— Ты письмо помнишь?
— Что? — Мещерский начинал злиться.
— Ну письмо ее твоей бабуле восстановить мне сможешь дословно?
— Нет, шутишь, что ли? Нашел время.
— А в общих чертах?
— Ну смогу.
— На ночь расскажешь, — хмыкнул Кравченко. — Это будет первая сказочка нашей тысяча и одной ночи здесь.
— Мы могли бы уехать… Сегодня же, — Мещерский жалобно-вопросительно покосился на друга. — Если хочешь, мы могли бы… — Он покраснел: до каких же глубин малодушия приходится иногда опускаться под влиянием обстоятельств!
— А теперь я не хочу. — Кравченко положил руку ему на запястье, сжал. — Ну, выше нос.
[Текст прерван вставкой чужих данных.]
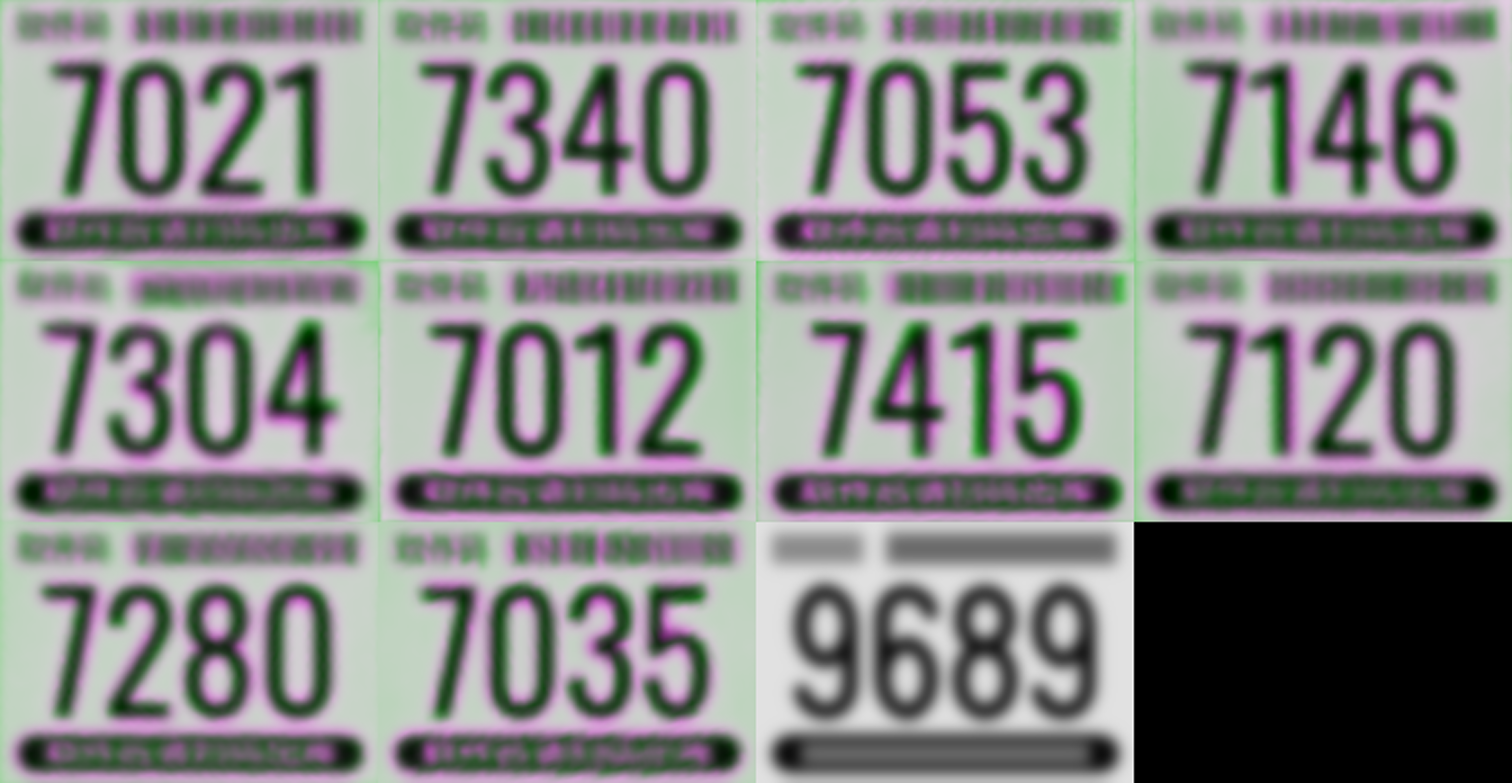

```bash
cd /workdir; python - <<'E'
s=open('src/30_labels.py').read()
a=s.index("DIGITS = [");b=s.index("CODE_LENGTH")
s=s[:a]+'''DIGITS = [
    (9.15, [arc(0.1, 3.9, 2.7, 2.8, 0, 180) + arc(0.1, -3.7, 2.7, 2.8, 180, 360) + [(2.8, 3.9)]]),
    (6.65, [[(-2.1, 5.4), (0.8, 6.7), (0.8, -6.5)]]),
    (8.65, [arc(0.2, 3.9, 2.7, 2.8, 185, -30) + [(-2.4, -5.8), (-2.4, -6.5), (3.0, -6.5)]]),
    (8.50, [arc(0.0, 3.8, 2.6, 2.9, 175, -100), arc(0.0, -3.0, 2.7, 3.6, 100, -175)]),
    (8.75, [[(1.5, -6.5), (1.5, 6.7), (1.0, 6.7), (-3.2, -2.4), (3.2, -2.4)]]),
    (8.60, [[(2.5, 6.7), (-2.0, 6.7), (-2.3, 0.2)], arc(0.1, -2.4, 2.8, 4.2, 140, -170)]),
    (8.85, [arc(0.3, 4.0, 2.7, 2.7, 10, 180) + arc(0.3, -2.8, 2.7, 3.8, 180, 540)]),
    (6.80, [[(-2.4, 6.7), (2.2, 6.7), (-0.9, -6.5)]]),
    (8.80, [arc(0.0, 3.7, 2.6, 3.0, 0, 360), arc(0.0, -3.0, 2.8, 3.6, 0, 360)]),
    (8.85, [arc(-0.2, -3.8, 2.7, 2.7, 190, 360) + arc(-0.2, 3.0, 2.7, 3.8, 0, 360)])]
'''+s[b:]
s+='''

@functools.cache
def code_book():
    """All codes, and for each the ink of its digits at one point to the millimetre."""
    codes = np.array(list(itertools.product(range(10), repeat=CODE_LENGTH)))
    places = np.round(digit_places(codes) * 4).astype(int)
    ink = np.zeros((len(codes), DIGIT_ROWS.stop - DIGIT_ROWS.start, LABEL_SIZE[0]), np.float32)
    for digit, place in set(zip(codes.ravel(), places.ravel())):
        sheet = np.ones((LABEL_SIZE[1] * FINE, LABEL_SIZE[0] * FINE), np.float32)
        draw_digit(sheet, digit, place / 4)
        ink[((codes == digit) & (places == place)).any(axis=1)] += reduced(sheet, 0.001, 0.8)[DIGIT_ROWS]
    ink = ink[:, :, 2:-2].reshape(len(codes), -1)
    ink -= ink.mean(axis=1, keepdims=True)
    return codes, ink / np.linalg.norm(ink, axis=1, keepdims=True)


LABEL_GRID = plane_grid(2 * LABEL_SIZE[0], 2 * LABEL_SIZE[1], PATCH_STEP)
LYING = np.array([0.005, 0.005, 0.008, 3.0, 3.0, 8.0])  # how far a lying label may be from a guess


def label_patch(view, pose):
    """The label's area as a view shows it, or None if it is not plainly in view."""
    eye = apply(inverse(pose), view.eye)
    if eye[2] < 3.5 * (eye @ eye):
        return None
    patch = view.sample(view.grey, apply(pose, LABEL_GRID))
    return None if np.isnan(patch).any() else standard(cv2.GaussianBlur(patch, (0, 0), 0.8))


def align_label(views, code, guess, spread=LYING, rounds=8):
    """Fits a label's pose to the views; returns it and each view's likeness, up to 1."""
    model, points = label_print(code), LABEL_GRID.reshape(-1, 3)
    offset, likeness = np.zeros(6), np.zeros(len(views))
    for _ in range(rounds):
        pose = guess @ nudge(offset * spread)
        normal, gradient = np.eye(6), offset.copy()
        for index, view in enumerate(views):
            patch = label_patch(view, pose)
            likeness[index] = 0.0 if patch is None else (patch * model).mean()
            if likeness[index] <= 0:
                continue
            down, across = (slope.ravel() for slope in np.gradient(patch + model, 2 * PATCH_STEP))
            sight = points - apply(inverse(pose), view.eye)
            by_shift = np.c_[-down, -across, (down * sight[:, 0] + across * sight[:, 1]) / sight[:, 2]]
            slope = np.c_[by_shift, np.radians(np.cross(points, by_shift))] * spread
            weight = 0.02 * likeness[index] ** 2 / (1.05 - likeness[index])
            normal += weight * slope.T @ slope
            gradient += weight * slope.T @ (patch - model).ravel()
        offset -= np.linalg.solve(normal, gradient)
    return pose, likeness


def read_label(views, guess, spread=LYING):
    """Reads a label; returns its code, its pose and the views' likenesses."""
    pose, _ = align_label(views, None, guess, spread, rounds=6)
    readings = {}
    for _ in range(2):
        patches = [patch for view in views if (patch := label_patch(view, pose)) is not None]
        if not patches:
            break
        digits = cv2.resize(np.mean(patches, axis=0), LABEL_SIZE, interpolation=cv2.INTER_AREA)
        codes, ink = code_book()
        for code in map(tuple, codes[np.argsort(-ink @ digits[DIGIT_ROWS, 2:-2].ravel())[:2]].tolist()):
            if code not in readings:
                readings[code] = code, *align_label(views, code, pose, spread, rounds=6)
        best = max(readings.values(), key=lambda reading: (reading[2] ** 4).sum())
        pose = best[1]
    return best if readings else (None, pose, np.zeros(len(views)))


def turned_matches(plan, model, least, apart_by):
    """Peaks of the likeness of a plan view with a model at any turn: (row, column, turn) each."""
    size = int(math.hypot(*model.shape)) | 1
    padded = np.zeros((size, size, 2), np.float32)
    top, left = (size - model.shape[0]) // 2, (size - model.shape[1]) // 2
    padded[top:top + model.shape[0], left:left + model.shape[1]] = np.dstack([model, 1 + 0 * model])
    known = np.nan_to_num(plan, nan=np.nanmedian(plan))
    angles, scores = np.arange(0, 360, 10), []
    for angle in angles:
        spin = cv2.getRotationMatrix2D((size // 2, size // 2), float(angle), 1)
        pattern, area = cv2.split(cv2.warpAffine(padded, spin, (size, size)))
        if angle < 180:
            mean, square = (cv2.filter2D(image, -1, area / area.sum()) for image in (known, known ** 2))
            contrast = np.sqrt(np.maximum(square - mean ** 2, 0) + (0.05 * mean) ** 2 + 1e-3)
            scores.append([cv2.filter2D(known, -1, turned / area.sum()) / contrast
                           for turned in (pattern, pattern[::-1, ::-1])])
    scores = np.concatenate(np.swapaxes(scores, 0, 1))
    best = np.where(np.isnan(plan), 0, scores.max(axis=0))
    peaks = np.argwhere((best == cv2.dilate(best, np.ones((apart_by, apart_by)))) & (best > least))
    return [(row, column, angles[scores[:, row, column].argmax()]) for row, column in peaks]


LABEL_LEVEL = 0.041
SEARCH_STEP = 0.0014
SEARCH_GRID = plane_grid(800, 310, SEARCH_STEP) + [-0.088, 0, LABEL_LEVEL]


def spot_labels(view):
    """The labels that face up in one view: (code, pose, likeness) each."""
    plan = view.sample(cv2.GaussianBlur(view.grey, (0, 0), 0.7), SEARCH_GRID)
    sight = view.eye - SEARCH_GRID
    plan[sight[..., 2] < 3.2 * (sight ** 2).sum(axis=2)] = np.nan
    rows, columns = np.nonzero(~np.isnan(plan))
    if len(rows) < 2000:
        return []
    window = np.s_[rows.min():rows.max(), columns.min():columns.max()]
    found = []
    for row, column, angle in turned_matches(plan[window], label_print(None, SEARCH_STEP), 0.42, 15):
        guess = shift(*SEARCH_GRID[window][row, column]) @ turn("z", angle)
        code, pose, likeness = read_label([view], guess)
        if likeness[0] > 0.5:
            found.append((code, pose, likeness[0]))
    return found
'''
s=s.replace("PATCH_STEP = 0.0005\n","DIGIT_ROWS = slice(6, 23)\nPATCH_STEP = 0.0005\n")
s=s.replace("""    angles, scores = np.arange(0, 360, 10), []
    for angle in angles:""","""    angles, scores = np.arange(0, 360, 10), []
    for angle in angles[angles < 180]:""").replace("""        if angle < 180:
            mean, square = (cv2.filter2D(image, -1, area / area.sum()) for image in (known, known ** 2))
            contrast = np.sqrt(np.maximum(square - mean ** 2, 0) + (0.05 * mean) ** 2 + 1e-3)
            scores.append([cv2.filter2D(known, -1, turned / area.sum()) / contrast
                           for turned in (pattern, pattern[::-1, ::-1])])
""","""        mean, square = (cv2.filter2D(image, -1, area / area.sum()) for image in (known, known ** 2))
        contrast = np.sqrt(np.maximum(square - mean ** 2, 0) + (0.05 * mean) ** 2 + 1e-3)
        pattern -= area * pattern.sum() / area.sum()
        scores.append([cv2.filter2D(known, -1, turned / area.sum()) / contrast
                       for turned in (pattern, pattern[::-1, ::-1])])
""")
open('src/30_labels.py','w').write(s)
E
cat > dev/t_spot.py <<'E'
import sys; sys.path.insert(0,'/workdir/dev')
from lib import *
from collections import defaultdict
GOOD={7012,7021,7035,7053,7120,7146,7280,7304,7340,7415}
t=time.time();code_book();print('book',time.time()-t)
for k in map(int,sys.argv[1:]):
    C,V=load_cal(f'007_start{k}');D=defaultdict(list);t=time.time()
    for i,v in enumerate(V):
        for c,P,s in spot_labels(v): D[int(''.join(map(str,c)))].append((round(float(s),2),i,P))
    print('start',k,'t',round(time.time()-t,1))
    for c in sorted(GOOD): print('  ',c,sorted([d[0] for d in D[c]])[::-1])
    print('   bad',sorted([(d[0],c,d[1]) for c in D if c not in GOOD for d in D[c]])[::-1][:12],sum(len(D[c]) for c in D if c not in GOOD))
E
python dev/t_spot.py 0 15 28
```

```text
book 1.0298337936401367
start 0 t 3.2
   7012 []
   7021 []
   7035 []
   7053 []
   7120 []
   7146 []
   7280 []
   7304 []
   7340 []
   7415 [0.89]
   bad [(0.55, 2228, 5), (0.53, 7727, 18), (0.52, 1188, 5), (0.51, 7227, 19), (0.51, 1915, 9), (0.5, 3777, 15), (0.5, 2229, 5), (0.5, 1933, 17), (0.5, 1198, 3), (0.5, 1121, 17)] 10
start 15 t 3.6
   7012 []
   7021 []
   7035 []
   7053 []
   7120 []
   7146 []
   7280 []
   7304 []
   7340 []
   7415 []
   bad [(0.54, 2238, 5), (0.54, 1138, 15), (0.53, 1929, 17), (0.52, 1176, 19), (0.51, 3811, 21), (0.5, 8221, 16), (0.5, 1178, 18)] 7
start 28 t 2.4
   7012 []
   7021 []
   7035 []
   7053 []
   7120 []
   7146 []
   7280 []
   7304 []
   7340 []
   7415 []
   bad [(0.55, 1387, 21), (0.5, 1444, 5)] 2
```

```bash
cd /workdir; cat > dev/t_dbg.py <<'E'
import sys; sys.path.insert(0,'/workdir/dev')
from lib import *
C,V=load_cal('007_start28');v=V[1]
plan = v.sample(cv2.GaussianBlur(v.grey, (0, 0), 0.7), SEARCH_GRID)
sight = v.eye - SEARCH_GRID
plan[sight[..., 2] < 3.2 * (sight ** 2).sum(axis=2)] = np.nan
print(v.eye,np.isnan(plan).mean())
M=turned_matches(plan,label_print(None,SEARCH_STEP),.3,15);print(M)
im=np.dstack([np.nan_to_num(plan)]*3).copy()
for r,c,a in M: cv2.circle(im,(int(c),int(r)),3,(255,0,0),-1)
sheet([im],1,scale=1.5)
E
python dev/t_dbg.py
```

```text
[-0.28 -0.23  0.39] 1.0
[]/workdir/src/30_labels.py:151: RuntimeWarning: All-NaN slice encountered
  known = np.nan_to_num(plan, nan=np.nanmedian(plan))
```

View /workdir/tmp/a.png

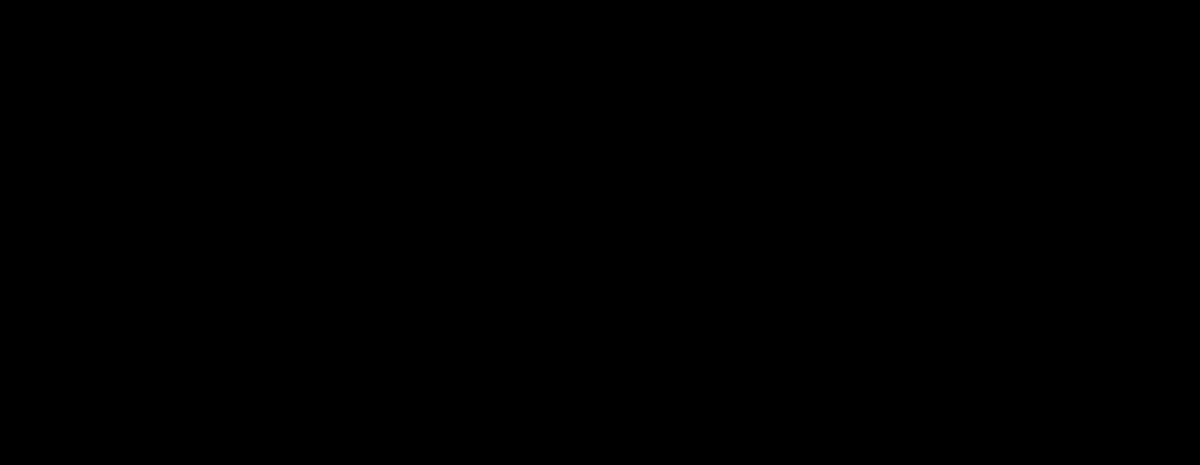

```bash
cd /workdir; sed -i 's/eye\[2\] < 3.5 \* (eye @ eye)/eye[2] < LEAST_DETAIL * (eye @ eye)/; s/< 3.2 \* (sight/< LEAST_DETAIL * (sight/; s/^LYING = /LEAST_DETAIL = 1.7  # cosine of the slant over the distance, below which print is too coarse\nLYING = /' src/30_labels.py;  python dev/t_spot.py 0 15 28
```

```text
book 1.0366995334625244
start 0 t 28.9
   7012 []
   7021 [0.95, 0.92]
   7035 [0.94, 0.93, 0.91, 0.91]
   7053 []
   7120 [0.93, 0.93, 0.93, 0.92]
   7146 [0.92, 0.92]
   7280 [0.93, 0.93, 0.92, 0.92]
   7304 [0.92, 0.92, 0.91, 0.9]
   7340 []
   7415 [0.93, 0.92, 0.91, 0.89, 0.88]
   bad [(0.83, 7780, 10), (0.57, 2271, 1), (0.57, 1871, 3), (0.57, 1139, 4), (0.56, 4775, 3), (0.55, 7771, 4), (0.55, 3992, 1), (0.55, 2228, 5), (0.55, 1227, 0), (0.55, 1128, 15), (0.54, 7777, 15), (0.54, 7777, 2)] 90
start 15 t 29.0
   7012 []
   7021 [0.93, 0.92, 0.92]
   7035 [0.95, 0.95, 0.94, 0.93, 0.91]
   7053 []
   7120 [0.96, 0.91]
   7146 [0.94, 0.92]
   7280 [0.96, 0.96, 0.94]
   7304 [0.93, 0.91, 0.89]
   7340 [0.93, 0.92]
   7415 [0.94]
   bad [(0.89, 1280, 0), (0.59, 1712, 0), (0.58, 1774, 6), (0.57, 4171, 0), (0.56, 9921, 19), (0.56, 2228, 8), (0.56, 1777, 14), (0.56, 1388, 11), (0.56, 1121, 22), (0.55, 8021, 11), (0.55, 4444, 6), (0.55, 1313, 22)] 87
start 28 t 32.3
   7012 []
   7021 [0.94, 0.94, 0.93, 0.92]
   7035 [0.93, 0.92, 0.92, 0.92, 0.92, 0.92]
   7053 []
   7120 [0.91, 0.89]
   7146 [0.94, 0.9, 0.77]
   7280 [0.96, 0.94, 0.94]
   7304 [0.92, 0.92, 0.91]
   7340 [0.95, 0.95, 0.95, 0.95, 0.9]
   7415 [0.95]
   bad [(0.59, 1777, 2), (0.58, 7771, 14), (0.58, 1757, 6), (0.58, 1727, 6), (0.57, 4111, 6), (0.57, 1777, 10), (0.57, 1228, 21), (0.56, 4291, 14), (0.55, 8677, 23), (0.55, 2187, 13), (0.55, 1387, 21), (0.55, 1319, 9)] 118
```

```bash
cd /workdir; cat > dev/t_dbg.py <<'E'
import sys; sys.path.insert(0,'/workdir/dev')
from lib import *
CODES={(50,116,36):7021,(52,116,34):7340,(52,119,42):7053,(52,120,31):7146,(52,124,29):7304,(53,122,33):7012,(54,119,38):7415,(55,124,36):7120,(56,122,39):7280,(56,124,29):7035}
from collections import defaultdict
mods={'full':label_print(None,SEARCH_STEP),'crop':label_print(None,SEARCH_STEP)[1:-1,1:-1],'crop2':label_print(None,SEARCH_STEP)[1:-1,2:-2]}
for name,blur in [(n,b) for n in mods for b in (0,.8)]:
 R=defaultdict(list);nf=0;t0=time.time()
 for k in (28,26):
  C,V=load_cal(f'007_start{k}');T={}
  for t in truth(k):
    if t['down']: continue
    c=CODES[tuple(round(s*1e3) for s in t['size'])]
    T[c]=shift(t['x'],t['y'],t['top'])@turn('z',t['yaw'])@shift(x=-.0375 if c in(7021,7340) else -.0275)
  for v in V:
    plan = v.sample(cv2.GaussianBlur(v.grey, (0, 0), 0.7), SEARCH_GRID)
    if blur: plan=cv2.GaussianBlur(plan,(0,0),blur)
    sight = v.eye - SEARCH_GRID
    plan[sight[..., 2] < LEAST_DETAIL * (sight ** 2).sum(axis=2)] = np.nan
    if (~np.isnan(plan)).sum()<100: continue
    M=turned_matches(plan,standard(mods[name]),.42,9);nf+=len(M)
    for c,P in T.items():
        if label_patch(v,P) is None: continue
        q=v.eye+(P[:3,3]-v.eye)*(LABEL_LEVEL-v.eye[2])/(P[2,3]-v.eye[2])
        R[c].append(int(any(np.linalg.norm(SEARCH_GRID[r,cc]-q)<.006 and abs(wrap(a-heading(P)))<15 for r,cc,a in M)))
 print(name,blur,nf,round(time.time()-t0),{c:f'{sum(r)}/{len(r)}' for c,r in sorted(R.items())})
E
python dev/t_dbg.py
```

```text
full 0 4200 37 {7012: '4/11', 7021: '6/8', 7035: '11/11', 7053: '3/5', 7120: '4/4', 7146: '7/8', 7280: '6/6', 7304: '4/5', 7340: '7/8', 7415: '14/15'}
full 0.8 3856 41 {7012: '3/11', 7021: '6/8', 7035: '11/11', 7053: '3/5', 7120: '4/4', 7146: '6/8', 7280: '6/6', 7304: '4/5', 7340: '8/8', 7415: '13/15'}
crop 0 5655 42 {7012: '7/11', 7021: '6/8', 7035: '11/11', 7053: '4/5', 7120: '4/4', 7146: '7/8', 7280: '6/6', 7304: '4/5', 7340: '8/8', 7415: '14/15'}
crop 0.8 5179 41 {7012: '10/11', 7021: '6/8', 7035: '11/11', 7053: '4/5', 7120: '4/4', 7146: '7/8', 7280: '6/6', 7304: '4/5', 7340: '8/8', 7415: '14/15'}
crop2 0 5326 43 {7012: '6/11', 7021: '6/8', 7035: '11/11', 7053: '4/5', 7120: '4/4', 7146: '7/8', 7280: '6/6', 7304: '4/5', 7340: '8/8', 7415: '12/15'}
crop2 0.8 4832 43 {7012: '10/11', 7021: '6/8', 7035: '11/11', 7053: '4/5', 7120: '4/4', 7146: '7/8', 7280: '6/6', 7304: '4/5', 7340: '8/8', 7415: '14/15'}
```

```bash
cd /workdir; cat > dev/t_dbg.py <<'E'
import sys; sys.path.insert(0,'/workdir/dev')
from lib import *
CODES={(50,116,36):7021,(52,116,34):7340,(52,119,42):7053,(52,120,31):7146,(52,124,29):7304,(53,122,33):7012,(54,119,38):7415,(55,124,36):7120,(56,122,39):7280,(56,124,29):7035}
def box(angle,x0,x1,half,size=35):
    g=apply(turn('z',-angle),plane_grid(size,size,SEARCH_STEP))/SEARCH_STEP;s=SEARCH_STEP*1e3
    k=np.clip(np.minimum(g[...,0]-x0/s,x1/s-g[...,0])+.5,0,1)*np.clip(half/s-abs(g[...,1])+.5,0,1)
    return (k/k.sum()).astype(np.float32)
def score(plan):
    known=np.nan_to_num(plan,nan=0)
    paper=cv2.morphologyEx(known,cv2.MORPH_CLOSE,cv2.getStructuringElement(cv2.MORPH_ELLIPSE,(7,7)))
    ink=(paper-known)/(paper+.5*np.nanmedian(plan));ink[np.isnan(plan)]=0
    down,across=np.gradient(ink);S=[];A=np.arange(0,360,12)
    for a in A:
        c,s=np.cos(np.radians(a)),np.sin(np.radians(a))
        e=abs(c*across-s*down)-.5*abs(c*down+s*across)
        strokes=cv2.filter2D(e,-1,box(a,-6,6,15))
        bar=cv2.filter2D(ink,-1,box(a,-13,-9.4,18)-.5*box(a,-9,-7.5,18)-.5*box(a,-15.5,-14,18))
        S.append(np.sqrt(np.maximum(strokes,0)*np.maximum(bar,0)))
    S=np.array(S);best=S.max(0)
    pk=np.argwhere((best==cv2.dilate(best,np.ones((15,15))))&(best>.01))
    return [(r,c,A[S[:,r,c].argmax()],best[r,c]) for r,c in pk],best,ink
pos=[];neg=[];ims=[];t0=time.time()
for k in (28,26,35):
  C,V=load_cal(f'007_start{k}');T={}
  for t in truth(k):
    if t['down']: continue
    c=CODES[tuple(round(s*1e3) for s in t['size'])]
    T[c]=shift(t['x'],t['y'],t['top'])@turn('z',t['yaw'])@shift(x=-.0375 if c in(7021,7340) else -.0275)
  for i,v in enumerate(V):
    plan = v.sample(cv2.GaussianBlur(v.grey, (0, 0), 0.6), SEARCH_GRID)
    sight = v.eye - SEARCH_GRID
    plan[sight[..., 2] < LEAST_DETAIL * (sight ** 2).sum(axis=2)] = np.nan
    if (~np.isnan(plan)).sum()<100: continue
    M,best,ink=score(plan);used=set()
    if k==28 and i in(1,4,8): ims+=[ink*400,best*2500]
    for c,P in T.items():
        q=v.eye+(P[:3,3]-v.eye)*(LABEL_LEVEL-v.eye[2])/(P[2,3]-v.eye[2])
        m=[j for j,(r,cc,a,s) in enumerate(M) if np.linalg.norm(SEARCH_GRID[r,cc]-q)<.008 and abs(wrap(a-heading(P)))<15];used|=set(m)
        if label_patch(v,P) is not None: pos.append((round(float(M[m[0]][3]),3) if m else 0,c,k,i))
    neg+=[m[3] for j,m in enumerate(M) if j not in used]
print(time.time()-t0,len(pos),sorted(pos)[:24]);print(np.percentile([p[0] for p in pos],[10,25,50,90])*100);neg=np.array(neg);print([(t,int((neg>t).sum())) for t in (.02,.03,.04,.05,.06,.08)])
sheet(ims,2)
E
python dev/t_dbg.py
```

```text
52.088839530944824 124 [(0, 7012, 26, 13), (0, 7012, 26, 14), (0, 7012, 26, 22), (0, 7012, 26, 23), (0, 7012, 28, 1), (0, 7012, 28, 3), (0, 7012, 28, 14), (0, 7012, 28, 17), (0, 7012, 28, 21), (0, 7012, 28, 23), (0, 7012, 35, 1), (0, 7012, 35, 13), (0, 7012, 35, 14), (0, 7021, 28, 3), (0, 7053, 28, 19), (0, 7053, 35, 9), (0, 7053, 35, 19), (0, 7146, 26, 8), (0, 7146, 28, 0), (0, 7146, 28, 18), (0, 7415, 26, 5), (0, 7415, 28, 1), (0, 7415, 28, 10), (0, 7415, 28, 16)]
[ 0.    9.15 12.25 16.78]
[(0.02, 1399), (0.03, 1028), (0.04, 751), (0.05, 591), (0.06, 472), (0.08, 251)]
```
Нас все равно в ближайшие дни никто отсюда не отпустит. А тайно я никогда ни от кого покуда еще не бегал. Еще подписку возьмут, с них станется — менты ж. Так что… А ты подумай пока, отвлекись.
— О чем — подумай?
— Я же сказал: о том письме.
Мещерский прислонился лбом к стеклу: Кравченко всегда был такой. Чем глупее и нелепее ситуация, тем глупее и парадоксальнее его высказывания и советы. А ведь воображает, что говорит нечто уместное и остроумное. Как мы все-таки заблуждаемся насчет своих умственных способностей! Как самонадеянно заблуждаемся.
Этот вечер и ночь в доме, переполненном перепуганными плачущими людьми, где беспрерывно звонил телефон, а во всех комнатах кто-то кого-то допрашивал, заполнял какие-то бланки, просил подтвердить, прочесть, расписаться, рассказать о том, кто и когда видел убитого последним, — этот вечер и ночь острыми занозами засели в сердцах обоих приятелей. Однако впоследствии они старались не касаться этой темы.
Мещерский, тот вообще пытался забыть все. Все, кроме…
ЛИЦО МАРИНЫ ИВАНОВНЫ, когда Сидоров, приехавший на дачу вместе с той самой следовательшей-фермершей, прокурором района и начальником ОВД, сообщил ей о гибели мужа. Лицо окаменело. Стало гипсовым слепком, покрытым трещинами-морщинами. Зверева медленно спустилась по ступенькам (когда ей сказали, что приехала милиция, она была наверху), прошла в музыкальный зал, осторожно, словно боясь разбить свое тело, опустила его на диван.
— Ради бога, кто-нибудь, растопите камин. Здесь холодно. — Все, что она сказала им всем.
К дровам в камине бросился Корсаков. Руки его дрожали. Он щелкал зажигалкой. В конце концов, когда пламя, уже вспыхнув, охватило щепки и стружку, уронил зажигалку в камин, обжегся, пытаясь достать. На ладони его появились белесые пузыри от ожога.
Шипов-младший выбежал во двор. Там его остановили милиционеры. Он схватил одного из них за куртку, рванул к себе, потом словно опомнился — сполз на землю, сел и заплакал как мальчишка-первоклассник. Белый бультерьер лег у его ног и злобно скалился на всех подходивших слишком близко.